Tuesday 20 January 2009

A sea change

Sea shells, stones with holes, dried burs from a burdock plant, a pine cone, a swan's feather and shards of glass and pottery worn smooth by the elements - all things I've picked up over the past year as memories of days spent beachcombing or walking through woods and fields or by rivers and lakes.

Last Sunday, I decided it was time to let them go. I went to the beach, with all the items in a bag. It was a bright morning with a clear blue sky, but cold, and I had the shore to myself. I went to the edge of the sea, where the waves were lapping against the shingle, and threw each item in turn into the water. It seemed the right thing to do, and the right time to do it.

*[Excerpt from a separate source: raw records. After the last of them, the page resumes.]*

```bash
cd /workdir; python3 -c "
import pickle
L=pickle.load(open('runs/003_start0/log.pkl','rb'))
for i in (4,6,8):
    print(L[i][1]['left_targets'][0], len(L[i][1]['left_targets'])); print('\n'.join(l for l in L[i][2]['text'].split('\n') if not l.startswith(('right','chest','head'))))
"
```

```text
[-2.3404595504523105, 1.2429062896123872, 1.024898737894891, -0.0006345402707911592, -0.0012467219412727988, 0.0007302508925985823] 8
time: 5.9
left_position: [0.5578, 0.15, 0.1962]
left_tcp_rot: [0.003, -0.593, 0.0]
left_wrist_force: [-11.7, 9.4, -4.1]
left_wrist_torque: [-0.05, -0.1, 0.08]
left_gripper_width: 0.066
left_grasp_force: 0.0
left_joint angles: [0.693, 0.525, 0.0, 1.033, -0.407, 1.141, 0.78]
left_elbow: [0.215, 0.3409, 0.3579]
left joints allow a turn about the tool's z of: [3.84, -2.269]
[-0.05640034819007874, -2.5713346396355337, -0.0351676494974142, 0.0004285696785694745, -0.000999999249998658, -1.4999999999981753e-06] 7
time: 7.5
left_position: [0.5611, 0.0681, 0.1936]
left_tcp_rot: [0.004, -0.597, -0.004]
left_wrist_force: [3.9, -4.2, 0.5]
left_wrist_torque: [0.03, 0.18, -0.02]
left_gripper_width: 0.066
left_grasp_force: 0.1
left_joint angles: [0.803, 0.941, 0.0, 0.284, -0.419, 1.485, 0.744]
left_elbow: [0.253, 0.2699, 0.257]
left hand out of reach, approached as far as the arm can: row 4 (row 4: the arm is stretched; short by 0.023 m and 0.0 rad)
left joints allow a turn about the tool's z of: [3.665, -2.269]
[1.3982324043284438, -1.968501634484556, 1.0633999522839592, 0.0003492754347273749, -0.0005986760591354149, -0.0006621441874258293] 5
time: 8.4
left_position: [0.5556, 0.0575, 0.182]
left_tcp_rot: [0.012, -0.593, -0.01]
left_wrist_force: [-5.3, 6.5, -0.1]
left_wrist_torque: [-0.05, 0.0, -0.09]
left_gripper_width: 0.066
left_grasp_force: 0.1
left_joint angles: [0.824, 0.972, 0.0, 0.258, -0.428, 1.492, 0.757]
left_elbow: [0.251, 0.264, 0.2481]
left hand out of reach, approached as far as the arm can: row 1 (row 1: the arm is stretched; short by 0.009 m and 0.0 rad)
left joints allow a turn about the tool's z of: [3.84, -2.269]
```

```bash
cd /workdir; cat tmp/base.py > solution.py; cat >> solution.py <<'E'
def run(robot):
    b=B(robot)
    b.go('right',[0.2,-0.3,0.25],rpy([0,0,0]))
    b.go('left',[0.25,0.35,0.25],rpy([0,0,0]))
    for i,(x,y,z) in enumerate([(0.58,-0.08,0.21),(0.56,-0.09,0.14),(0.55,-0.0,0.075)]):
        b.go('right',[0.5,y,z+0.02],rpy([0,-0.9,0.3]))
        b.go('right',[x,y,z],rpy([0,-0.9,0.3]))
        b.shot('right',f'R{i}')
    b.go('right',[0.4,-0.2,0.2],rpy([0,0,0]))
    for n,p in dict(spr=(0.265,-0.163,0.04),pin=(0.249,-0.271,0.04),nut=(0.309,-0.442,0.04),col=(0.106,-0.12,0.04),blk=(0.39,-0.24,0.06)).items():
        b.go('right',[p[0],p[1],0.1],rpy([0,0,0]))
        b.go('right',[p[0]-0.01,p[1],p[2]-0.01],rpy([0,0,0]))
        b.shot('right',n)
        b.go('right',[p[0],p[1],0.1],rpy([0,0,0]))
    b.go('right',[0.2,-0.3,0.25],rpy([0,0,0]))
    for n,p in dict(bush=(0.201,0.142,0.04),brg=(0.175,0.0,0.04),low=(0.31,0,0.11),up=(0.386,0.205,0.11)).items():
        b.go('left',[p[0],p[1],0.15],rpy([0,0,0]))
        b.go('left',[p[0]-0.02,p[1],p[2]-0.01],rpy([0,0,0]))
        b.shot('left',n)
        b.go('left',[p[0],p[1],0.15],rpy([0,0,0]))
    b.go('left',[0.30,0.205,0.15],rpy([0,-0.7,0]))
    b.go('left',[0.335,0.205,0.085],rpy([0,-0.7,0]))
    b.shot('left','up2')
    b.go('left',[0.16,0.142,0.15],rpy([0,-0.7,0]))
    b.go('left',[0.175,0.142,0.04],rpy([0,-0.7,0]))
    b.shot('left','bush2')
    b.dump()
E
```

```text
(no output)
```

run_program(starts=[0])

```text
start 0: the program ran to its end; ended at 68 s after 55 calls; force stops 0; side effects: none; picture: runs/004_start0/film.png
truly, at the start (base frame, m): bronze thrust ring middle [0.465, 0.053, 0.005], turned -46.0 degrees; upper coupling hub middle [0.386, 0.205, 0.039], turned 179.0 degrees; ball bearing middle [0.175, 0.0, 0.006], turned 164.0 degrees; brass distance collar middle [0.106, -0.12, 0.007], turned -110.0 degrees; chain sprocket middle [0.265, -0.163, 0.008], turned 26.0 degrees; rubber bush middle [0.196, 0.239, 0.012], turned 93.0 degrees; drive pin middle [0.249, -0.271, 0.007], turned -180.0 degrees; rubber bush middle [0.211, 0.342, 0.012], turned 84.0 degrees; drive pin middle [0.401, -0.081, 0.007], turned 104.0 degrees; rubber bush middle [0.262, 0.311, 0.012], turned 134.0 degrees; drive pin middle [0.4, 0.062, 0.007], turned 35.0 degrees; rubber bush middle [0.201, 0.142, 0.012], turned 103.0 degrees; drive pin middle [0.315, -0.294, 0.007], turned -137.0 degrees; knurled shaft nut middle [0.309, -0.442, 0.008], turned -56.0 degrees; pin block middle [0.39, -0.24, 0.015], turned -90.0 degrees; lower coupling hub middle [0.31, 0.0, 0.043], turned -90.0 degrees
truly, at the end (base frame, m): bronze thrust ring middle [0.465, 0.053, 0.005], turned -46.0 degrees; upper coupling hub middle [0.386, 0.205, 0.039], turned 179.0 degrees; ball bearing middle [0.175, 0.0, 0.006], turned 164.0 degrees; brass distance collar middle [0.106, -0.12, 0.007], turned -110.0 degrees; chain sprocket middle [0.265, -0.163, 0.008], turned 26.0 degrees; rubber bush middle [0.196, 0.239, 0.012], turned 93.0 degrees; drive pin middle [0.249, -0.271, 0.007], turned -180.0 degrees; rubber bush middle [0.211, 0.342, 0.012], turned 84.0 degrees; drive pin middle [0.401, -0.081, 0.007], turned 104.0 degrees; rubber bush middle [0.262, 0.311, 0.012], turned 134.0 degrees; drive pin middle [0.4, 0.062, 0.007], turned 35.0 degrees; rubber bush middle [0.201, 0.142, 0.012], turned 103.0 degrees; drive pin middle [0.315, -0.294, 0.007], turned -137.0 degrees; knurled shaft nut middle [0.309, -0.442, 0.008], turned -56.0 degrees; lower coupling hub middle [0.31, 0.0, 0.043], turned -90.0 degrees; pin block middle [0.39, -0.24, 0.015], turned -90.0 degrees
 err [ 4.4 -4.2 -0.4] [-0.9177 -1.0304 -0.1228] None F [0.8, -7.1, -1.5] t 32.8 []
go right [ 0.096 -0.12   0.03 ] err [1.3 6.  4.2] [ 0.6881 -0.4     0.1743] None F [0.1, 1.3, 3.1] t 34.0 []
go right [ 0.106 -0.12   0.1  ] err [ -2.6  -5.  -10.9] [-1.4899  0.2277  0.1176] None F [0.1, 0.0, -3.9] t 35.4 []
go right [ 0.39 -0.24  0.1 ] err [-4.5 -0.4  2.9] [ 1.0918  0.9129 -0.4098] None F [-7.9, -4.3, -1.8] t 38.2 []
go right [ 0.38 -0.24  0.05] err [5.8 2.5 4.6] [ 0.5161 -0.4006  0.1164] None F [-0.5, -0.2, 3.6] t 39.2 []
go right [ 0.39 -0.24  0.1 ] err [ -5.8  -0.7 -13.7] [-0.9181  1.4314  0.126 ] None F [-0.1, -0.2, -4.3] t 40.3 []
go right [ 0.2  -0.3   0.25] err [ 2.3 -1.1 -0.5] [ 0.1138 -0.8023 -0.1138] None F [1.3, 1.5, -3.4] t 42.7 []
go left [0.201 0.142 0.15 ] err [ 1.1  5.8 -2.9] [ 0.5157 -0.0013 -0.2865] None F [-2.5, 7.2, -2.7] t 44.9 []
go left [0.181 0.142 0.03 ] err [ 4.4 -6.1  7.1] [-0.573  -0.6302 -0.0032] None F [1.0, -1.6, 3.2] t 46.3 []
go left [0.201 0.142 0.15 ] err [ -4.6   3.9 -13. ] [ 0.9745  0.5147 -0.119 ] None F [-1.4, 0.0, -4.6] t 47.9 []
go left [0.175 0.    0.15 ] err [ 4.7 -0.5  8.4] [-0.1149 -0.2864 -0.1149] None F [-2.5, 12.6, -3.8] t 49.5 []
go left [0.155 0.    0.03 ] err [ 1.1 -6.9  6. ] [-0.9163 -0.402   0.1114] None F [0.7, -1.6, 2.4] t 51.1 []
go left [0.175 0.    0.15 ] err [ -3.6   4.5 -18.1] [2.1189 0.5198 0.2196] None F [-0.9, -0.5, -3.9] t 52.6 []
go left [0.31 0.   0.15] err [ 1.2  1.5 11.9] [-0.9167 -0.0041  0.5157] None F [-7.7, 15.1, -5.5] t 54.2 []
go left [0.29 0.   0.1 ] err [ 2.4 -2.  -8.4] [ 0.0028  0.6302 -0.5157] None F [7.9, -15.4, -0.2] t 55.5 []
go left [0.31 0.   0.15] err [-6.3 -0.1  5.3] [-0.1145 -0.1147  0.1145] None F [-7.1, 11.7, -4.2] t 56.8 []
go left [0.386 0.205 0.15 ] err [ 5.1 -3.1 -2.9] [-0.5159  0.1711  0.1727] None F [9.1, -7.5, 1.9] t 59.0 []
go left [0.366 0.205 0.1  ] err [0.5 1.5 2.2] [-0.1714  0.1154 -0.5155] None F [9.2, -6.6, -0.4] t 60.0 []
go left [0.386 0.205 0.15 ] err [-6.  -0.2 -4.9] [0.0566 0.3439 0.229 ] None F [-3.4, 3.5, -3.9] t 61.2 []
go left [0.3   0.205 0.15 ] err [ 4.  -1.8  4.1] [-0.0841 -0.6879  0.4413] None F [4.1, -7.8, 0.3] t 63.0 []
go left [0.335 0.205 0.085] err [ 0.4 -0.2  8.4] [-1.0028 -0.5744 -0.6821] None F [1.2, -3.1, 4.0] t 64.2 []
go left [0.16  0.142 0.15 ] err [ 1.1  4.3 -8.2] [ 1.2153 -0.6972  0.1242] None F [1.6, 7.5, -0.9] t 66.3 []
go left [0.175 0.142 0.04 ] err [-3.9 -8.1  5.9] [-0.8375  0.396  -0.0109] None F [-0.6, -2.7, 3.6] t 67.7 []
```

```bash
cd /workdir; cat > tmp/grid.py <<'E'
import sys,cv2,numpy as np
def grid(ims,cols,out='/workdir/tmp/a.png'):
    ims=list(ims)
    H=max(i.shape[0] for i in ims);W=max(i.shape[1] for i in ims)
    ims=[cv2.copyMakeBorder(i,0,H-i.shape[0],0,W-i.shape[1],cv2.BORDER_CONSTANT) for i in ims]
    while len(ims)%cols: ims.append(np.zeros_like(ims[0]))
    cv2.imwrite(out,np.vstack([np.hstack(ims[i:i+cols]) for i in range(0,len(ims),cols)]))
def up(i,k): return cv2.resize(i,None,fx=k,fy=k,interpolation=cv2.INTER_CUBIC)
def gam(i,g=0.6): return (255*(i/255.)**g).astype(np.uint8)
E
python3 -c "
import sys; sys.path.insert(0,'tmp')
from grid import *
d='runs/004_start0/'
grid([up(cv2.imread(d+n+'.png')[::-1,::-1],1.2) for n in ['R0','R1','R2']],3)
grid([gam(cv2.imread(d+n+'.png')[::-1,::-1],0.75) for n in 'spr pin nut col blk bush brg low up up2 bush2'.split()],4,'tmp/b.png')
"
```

I suppose you could say it would have been more appropriate to do on New Year's Day, when everyone is trying to give something up to make room for change, but what people usually give up at the start of the year are things they regard as negative, such as smoking.

This was different. I wasn't wanting to forget or avoid anything, but my collection of curiosities had begun to gather dust on a shelf and by letting it go I was making room for new things to enter my life.

I don't find it easy to let go of things I value. I'm not kidding myself that a small heap of shells and pebbles is worth anything financially or even much in emotional terms, but I did feel a bit sad throwing these things into the sea, knowing I would probably never see them again.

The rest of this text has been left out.